In order to get an iPhone 4S, you have to go to a website to reserve one. Each night at 9 p.m., the website is updated with the latest inventory. On the first night I tried it, the inventory in both the Brandon and Tampa stores was completely wiped out when I visited the website at 9:05 p.m. The next night, I discovered that the site is actually updated a few minutes before nine, but within milliseconds, nearly everything was gone. At 8:58 p.m., the site showed a few available models that were more expensive than I was willing to buy. By 25 seconds after 9 p.m., even those models were gone.
What must it be like to have people lining up, pleading to spend literally hundreds of dollars, saying, “PLEASE, PLEASE, PLEASE TAKE MY MONEY!” only to be told to try again tomorrow? Even more amazing, this has been going on for weeks. How impoverished can we be? As a society, how angry can we be? It all depends upon your perspective, I guess. More people than ever seem to be hurting and 275 percent is a big raise for a small number of people. But then again, welcome to the world.

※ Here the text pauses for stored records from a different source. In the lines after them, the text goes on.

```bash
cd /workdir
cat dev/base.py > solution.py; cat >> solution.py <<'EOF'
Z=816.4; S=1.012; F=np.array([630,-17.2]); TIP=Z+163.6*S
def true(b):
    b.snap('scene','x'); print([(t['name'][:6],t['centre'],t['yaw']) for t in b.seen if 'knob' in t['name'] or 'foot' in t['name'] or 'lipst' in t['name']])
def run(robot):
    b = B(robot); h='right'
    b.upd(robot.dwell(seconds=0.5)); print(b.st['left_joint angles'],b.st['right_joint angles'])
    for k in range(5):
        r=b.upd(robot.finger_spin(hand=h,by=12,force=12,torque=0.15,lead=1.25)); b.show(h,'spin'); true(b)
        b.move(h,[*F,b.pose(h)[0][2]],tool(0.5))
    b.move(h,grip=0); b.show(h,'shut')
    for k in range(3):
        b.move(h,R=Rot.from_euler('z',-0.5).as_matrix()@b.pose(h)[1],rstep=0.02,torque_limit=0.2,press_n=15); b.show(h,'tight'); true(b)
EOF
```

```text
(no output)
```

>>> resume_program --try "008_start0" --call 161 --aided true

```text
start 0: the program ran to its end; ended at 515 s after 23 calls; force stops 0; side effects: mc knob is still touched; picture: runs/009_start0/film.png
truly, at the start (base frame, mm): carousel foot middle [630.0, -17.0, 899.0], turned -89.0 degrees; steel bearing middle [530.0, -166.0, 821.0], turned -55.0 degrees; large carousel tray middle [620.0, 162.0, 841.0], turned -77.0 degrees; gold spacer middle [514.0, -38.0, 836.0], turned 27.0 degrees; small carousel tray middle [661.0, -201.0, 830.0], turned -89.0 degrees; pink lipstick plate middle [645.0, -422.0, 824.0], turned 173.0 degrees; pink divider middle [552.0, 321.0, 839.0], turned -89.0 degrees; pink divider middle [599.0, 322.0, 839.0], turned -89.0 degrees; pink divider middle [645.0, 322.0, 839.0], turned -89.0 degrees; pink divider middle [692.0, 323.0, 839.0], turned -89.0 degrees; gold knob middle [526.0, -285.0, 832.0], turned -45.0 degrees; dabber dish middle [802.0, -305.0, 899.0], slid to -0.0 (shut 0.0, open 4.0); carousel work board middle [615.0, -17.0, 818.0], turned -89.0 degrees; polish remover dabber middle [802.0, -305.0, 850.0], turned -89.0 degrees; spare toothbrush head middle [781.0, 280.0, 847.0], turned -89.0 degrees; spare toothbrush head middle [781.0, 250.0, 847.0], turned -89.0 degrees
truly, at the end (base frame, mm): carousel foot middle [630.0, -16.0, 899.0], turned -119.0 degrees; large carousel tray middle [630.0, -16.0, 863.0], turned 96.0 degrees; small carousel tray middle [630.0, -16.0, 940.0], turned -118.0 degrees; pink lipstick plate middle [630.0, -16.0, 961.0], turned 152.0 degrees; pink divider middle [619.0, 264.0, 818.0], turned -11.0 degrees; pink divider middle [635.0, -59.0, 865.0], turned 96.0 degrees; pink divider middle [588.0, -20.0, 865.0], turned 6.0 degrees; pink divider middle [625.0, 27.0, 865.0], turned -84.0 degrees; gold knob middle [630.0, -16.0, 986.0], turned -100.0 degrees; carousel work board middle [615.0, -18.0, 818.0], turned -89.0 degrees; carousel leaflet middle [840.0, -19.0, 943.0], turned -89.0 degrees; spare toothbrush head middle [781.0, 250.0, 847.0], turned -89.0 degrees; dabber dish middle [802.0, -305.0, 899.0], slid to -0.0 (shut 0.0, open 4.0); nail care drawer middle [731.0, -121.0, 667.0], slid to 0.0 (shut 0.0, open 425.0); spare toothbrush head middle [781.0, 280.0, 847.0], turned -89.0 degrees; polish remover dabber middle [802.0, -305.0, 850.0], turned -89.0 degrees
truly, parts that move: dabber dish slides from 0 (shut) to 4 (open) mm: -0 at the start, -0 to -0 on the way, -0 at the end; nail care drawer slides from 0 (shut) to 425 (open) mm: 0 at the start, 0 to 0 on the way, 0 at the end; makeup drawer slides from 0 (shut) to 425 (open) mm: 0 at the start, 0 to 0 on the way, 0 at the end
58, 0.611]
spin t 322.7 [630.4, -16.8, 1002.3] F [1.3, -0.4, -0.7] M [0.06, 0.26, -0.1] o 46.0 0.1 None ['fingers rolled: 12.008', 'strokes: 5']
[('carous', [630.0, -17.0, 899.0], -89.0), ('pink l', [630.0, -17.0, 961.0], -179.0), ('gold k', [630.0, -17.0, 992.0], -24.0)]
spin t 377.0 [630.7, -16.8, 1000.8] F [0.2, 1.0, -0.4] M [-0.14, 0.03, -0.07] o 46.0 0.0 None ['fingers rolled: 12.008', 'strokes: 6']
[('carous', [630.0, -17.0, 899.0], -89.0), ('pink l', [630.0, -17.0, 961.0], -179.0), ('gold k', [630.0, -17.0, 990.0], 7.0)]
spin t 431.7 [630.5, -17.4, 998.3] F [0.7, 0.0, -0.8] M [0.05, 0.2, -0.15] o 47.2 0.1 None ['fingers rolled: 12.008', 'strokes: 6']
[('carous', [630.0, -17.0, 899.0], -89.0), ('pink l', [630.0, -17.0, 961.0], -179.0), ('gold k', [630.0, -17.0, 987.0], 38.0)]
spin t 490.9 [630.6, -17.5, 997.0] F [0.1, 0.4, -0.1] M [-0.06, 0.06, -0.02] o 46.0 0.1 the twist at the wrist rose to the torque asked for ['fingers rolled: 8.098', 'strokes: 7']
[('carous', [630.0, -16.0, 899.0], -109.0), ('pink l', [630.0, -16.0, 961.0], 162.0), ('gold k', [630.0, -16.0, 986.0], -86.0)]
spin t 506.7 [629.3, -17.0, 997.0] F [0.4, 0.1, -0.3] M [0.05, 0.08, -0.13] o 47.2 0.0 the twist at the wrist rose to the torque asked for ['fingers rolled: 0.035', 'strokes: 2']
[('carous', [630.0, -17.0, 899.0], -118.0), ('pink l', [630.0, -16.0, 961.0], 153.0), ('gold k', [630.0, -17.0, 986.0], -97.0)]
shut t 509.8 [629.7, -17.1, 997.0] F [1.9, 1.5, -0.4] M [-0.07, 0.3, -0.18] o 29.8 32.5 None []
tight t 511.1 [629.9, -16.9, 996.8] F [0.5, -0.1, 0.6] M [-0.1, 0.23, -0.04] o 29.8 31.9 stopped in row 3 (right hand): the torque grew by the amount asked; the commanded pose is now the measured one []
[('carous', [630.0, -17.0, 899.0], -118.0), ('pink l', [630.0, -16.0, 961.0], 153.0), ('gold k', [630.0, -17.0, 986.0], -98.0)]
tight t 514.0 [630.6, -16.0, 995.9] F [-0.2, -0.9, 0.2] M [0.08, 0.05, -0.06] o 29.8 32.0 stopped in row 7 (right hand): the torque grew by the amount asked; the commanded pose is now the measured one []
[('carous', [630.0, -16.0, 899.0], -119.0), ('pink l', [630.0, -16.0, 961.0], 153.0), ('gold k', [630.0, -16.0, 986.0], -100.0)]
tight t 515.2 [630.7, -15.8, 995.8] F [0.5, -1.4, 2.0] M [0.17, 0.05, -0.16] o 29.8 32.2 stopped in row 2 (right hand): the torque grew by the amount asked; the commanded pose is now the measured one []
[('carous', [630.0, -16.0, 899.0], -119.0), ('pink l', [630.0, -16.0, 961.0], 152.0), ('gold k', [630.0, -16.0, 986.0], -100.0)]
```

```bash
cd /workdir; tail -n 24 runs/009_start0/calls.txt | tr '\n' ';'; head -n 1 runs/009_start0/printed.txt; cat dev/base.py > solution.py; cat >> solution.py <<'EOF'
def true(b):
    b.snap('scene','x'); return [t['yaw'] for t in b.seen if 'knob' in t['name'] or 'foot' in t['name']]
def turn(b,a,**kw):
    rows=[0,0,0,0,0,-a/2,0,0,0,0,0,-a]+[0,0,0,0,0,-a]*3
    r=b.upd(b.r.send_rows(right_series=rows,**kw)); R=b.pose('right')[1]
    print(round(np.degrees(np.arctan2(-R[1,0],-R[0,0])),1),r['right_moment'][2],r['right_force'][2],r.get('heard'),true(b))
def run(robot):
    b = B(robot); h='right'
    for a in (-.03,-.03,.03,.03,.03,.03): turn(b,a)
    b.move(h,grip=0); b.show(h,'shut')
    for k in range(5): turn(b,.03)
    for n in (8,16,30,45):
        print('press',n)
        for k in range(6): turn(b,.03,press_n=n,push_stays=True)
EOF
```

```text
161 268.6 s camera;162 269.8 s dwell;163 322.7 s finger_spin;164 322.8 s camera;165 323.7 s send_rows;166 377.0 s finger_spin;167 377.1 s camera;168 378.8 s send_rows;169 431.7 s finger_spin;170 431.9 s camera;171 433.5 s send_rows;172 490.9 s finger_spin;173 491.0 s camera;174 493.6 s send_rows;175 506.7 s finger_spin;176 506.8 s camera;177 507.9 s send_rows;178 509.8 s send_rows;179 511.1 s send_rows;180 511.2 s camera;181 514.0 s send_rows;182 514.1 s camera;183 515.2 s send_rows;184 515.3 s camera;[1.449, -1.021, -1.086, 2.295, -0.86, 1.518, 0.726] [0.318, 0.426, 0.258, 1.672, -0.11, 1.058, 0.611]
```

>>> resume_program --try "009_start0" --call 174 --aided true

Perhaps it’s all bread and circuses. Keep the unwashed masses amused with an iPhone now and again while the seriously rich party on in 22-room Italian luxury resorts with helicopters and yachts. Besides, I’m fairly certain I discovered the one true path to wealth through my growing obsession with reading the wedding announcements in the Sunday New York Times, showing page after page of spectacularly handsome and successful young people getting married. Almost without fail, each of those young people has something in common (besides being spectacularly handsome and successful): they all have really rich parents.
So there it is: the real path to wealth is by being wealthy in the first place. Yes, the rich are getting richer, but it would appear that a bubble is forming among the one percent group. That sort of income growth simply isn’t sustainable. Sooner or later, Mom and Dad’s money will run out. But if your parents still have the coin, feel free to shoot me an email and I’ll send you the details on the Italian resort. Perhaps with a little haggling, you could get them to throw in an iPhone or two. But don’t count on it.